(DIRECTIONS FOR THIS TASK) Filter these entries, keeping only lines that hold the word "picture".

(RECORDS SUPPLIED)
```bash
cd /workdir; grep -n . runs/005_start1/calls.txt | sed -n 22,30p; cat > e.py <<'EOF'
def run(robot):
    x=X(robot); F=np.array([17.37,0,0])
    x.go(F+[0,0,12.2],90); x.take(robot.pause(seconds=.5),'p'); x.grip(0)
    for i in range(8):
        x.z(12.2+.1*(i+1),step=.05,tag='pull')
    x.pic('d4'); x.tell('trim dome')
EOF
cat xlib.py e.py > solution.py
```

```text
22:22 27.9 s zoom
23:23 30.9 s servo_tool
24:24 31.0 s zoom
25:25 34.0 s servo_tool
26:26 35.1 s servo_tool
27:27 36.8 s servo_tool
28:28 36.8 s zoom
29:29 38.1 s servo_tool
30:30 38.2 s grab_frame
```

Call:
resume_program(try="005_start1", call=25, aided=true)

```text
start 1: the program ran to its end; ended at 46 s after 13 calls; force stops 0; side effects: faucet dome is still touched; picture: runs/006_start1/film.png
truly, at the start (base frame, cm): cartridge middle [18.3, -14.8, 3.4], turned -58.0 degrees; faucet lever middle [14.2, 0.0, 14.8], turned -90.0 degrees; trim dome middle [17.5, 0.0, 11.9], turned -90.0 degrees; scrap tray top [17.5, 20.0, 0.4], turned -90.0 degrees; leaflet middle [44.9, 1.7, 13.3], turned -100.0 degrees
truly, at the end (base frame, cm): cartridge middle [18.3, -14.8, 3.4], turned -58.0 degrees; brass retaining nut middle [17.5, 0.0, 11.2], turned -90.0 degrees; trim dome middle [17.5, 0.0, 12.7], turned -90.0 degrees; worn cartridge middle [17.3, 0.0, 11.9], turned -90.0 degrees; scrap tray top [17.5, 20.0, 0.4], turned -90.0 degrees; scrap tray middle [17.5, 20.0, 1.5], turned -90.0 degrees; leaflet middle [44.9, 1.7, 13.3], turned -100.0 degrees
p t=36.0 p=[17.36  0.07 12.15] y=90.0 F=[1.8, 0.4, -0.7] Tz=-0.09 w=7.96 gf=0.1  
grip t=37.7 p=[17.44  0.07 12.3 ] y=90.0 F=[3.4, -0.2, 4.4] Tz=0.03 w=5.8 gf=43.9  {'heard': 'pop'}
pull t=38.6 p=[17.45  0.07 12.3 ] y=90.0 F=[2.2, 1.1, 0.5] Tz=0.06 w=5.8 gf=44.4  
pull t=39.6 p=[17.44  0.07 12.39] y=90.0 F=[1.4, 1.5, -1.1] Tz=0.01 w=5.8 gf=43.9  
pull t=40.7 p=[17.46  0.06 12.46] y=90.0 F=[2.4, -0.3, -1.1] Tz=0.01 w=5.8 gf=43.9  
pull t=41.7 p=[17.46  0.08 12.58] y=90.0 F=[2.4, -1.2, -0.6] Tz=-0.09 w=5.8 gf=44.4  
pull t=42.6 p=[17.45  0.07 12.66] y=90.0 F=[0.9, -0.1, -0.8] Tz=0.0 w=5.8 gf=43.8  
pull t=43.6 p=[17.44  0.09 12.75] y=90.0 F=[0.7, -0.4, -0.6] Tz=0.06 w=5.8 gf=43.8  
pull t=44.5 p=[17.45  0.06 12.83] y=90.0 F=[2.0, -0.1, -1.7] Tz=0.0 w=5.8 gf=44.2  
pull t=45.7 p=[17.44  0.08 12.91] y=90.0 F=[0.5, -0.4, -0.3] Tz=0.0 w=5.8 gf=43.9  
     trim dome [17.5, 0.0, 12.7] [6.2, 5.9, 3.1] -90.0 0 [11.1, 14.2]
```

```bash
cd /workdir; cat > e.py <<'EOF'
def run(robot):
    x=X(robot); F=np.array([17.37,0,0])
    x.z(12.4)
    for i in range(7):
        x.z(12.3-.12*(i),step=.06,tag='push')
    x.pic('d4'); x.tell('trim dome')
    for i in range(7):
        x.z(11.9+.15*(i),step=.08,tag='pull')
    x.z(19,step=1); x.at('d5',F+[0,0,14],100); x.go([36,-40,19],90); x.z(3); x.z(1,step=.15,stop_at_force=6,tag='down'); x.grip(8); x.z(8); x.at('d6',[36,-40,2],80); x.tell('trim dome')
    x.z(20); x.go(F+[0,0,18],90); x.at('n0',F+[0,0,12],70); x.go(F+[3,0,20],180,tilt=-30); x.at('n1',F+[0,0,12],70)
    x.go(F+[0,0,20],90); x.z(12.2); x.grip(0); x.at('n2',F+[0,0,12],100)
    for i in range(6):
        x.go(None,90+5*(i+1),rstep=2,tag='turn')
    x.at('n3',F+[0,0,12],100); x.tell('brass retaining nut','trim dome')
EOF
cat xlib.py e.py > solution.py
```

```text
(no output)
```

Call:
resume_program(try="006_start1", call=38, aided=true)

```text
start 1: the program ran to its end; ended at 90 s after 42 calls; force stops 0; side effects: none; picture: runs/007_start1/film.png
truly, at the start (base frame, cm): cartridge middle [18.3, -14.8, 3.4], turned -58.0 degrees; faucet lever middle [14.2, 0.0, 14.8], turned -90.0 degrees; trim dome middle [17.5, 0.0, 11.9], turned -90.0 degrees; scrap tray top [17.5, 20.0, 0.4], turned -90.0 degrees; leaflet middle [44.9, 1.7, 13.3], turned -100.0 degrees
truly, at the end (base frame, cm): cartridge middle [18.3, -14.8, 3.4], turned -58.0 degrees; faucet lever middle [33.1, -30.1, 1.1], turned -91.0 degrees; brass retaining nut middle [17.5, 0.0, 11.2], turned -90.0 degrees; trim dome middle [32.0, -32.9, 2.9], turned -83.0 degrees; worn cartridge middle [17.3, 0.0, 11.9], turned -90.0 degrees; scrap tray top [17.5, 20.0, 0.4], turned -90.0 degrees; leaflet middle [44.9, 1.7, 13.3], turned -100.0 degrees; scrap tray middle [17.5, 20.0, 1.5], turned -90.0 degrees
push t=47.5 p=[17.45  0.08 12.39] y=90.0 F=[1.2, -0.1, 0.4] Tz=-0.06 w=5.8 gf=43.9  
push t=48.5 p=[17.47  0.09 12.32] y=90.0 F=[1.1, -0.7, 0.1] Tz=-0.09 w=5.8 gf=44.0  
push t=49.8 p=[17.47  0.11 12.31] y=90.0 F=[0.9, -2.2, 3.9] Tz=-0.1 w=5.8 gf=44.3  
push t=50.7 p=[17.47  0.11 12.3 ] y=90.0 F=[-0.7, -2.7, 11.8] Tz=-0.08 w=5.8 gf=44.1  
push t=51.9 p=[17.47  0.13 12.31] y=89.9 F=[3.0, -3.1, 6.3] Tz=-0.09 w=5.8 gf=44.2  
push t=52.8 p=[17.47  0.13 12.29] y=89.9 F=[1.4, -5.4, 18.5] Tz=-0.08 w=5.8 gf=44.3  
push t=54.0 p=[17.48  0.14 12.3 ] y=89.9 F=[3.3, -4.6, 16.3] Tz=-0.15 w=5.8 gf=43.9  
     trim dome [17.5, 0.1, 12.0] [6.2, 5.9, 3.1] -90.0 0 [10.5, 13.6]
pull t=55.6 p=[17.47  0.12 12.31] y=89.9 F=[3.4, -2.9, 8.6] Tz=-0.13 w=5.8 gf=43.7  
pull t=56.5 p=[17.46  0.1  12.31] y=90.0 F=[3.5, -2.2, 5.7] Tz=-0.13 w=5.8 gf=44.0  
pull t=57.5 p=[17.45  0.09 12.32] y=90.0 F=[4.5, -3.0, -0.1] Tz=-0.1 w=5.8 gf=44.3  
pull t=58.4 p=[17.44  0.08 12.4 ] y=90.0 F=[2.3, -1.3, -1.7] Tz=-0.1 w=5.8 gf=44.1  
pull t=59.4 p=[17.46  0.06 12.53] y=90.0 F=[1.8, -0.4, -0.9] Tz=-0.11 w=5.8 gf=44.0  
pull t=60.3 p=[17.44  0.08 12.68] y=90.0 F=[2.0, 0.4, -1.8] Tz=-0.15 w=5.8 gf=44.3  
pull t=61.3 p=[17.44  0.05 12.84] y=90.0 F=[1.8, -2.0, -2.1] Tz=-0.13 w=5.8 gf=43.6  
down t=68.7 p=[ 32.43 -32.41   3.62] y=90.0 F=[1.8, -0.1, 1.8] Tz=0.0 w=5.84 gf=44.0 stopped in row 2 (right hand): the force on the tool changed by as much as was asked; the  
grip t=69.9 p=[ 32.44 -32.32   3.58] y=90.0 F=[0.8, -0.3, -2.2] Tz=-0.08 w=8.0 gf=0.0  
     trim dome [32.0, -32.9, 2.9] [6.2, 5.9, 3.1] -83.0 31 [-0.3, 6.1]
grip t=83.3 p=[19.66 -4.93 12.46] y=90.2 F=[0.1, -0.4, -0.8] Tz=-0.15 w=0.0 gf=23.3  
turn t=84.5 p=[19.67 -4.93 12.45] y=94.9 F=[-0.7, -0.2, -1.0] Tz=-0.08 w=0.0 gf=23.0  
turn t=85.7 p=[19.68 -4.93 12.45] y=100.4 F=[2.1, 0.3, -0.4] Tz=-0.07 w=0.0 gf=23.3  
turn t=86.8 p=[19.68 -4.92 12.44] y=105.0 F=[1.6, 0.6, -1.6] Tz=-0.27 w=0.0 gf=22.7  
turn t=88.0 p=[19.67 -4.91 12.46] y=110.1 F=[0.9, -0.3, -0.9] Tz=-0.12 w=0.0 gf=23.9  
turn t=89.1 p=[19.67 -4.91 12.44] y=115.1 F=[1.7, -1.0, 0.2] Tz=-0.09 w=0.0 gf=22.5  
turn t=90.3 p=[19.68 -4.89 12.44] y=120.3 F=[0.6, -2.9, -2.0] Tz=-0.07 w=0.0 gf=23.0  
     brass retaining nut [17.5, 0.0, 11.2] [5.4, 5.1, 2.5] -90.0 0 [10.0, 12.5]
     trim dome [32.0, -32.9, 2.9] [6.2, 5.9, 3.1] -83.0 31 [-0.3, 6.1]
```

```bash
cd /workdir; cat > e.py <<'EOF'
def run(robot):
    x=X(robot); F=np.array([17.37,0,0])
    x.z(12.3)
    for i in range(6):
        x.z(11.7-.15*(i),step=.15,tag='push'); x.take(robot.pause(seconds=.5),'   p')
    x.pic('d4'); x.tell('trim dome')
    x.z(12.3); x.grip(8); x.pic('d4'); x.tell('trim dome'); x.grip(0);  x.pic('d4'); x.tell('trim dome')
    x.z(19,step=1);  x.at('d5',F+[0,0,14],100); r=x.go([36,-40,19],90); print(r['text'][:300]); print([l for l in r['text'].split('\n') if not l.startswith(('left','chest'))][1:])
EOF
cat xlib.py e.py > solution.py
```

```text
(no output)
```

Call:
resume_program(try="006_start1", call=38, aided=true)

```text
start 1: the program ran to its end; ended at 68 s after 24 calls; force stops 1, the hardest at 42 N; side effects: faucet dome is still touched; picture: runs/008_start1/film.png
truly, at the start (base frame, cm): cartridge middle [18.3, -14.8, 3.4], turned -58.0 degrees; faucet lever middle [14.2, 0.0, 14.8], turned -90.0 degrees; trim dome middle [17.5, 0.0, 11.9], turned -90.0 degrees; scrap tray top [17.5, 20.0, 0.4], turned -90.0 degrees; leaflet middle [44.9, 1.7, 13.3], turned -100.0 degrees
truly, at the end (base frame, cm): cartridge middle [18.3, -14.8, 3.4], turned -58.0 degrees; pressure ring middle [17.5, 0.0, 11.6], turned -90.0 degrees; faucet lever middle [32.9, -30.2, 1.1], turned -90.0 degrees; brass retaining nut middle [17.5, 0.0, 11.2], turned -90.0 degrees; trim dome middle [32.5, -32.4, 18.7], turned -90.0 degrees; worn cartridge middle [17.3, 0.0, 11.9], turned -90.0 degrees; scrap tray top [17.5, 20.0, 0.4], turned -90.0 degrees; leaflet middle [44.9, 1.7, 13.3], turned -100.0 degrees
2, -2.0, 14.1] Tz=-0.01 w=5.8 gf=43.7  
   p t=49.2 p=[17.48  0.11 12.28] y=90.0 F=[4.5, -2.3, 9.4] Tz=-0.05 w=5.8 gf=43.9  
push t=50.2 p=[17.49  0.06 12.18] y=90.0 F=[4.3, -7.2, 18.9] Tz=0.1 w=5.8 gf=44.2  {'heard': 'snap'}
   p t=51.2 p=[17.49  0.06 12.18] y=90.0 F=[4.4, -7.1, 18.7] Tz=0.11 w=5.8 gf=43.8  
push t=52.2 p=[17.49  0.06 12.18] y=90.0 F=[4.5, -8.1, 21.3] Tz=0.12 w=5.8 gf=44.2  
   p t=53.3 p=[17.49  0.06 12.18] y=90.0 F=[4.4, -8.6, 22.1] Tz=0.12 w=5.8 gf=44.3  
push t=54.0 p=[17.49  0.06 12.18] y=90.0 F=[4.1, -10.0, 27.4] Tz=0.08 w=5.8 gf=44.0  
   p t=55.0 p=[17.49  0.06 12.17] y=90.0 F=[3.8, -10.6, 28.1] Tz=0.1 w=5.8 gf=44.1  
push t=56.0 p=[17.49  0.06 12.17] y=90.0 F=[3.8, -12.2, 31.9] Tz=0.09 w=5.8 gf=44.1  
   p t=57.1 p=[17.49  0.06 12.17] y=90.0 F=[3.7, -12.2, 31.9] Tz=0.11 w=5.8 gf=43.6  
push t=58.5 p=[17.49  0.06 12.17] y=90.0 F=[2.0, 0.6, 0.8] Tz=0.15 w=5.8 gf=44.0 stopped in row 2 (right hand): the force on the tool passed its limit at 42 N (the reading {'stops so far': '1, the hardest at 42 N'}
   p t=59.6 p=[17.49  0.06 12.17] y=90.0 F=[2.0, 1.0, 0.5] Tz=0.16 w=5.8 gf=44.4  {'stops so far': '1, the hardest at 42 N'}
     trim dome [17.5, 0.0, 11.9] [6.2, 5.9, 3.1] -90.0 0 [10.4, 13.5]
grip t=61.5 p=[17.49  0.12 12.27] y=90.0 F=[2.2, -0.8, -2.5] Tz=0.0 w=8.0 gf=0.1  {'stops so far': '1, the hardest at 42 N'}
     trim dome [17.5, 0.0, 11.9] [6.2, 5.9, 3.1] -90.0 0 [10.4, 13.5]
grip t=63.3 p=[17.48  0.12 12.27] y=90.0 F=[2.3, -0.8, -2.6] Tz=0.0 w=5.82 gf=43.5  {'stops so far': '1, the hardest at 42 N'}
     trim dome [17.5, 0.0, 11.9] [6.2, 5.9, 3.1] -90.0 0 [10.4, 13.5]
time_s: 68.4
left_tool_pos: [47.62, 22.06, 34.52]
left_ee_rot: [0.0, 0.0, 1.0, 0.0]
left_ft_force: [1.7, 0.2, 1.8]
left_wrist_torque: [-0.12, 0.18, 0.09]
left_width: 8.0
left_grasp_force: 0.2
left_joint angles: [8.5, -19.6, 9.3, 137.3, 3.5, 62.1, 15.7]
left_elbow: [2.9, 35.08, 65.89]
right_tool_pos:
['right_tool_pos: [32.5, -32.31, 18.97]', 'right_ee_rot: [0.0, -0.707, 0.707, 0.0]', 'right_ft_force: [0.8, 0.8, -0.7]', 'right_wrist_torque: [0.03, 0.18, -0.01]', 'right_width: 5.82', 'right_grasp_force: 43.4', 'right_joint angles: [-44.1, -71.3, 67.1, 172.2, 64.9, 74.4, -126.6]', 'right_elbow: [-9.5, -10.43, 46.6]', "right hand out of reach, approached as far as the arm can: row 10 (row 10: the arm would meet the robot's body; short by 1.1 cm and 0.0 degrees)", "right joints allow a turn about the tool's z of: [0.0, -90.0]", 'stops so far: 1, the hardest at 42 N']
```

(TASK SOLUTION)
start 1: the program ran to its end; ended at 46 s after 13 calls; force stops 0; side effects: faucet dome is still touched; picture: runs/006_start1/film.png
start 1: the program ran to its end; ended at 90 s after 42 calls; force stops 0; side effects: none; picture: runs/007_start1/film.png
start 1: the program ran to its end; ended at 68 s after 24 calls; force stops 1, the hardest at 42 N; side effects: faucet dome is still touched; picture: runs/008_start1/film.png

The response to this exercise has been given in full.